Minimal subspace rotation on the Stiefel manifold for stabilization and enhancement of projection-based reduced order models for the compressible Navier-Stokes equations

TL;DR

This paper introduces a novel minimal subspace rotation method on the Stiefel manifold to stabilize and improve projection-based reduced order models for the compressible Navier-Stokes equations without empirical turbulence modeling.

Contribution

It proposes a trace minimization approach on the Stiefel manifold to stabilize ROMs by accounting for truncated modes a priori, maintaining consistency with the full model.

Findings

Effective stabilization of ROMs for compressible flows.

Enhanced predictive accuracy in flow simulations.

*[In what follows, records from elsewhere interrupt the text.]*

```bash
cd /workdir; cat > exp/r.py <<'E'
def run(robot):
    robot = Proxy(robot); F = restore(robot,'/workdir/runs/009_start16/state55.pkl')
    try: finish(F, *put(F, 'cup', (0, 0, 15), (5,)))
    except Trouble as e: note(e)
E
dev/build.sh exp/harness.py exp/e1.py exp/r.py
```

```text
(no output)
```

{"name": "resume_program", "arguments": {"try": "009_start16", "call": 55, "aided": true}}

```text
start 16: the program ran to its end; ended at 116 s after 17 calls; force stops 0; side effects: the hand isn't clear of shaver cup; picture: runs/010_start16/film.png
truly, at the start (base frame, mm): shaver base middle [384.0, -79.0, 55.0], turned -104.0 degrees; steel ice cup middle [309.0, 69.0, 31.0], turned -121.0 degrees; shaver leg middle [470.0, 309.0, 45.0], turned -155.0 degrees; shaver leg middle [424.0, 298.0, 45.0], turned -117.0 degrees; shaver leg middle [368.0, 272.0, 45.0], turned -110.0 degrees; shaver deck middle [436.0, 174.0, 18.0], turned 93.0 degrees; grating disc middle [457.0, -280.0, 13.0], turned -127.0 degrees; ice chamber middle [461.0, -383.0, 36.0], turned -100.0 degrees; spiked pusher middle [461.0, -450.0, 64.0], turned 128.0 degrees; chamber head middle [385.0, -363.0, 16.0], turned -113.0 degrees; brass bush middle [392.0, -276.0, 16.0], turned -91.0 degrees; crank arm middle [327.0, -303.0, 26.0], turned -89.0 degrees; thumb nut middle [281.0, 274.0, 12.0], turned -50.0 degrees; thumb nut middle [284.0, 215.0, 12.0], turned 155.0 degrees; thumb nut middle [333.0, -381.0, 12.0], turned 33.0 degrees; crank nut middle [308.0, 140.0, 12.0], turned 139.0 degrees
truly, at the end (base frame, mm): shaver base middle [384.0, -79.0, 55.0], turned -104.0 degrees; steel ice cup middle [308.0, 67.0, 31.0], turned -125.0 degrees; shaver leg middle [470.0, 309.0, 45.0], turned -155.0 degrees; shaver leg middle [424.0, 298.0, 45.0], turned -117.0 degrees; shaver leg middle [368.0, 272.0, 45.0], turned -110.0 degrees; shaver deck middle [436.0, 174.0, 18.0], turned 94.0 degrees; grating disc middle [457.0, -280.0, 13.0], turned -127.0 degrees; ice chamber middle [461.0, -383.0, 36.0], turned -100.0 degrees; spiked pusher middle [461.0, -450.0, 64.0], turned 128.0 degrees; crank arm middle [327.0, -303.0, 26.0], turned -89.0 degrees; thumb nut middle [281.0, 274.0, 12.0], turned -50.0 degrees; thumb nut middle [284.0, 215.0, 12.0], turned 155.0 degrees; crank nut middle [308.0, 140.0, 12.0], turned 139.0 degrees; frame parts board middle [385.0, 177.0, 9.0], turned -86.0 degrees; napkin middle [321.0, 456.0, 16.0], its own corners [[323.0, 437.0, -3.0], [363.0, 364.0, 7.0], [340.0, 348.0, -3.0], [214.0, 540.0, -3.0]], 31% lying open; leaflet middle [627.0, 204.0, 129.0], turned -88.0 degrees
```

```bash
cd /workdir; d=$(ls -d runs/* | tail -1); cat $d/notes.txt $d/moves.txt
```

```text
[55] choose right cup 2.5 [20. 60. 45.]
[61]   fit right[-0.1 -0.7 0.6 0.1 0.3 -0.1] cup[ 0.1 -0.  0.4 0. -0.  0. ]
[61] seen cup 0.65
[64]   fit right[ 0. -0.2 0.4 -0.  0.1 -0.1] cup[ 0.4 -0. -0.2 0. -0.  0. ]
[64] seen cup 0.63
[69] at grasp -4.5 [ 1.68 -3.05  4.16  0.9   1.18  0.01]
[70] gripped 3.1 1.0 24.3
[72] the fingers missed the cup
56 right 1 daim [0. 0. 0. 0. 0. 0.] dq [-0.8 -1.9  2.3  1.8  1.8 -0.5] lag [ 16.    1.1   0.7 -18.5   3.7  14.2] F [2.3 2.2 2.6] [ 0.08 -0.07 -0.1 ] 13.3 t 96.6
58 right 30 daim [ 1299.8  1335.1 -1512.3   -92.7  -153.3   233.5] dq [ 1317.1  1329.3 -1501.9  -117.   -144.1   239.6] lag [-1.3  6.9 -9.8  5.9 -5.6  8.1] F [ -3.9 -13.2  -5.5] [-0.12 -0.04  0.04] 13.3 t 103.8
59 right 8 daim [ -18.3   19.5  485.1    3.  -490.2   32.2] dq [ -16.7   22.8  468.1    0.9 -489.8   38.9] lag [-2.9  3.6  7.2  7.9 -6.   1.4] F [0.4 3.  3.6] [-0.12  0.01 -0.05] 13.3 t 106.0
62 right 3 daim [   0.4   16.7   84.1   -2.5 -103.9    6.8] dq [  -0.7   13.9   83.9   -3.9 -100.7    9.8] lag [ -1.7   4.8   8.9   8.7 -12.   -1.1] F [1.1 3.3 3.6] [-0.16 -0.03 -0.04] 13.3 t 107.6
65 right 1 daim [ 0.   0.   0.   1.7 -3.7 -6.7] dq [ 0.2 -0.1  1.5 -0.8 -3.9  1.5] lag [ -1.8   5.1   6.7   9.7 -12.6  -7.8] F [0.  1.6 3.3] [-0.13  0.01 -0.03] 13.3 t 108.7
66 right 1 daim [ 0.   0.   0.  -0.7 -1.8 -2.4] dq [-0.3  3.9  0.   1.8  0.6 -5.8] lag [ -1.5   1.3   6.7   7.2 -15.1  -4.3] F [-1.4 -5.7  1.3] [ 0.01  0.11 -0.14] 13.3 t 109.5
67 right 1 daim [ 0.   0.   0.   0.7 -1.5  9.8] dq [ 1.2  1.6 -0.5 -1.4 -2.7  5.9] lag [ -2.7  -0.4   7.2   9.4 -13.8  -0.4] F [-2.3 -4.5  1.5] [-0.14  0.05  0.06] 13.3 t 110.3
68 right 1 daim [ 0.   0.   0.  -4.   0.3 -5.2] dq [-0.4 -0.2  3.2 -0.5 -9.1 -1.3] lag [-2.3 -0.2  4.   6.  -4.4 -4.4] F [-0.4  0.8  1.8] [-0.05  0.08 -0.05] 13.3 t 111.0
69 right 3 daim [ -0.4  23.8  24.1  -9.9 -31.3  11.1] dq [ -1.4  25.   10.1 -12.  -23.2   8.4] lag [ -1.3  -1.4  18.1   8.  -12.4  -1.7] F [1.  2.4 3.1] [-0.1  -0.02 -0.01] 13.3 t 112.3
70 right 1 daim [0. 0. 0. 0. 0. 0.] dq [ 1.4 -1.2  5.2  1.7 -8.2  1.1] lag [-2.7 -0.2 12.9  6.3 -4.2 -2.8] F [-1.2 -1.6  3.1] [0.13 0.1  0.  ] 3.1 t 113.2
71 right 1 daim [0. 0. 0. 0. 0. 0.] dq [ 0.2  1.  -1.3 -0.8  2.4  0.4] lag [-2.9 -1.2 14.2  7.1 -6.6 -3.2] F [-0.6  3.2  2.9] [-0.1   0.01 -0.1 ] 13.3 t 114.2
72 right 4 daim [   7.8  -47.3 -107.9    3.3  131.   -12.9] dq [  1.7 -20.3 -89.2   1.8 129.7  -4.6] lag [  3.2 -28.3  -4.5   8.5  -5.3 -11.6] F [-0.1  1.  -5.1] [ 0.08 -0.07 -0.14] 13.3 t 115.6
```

No need for empirical turbulence models.

Abstract

For a projection-based reduced order model (ROM) of a fluid flow to be stable and accurate, the dynamics of the truncated subspace must be taken into account. This paper proposes an approach for stabilizing and enhancing projection-based fluid ROMs in which truncated modes are accounted for a priori via a minimal rotation of the projection subspace. Attention is focused on the full non-linear compressible Navier-Stokes equations in specific volume form as a step toward a more general formulation for problems with generic non-linearities. Unlike traditional approaches, no empirical turbulence modeling terms are required, and consistency between the ROM and the full order model from which the ROM is derived is maintained. Mathematically, the approach is formulated as a trace minimization problem on the Stiefel manifold. The reproductive as well as predictive capabilities of the method are evaluated on several compressible flow problems, including a problem involving laminar flow over an airfoil with a high angle of attack, and a channel-driven cavity flow problem.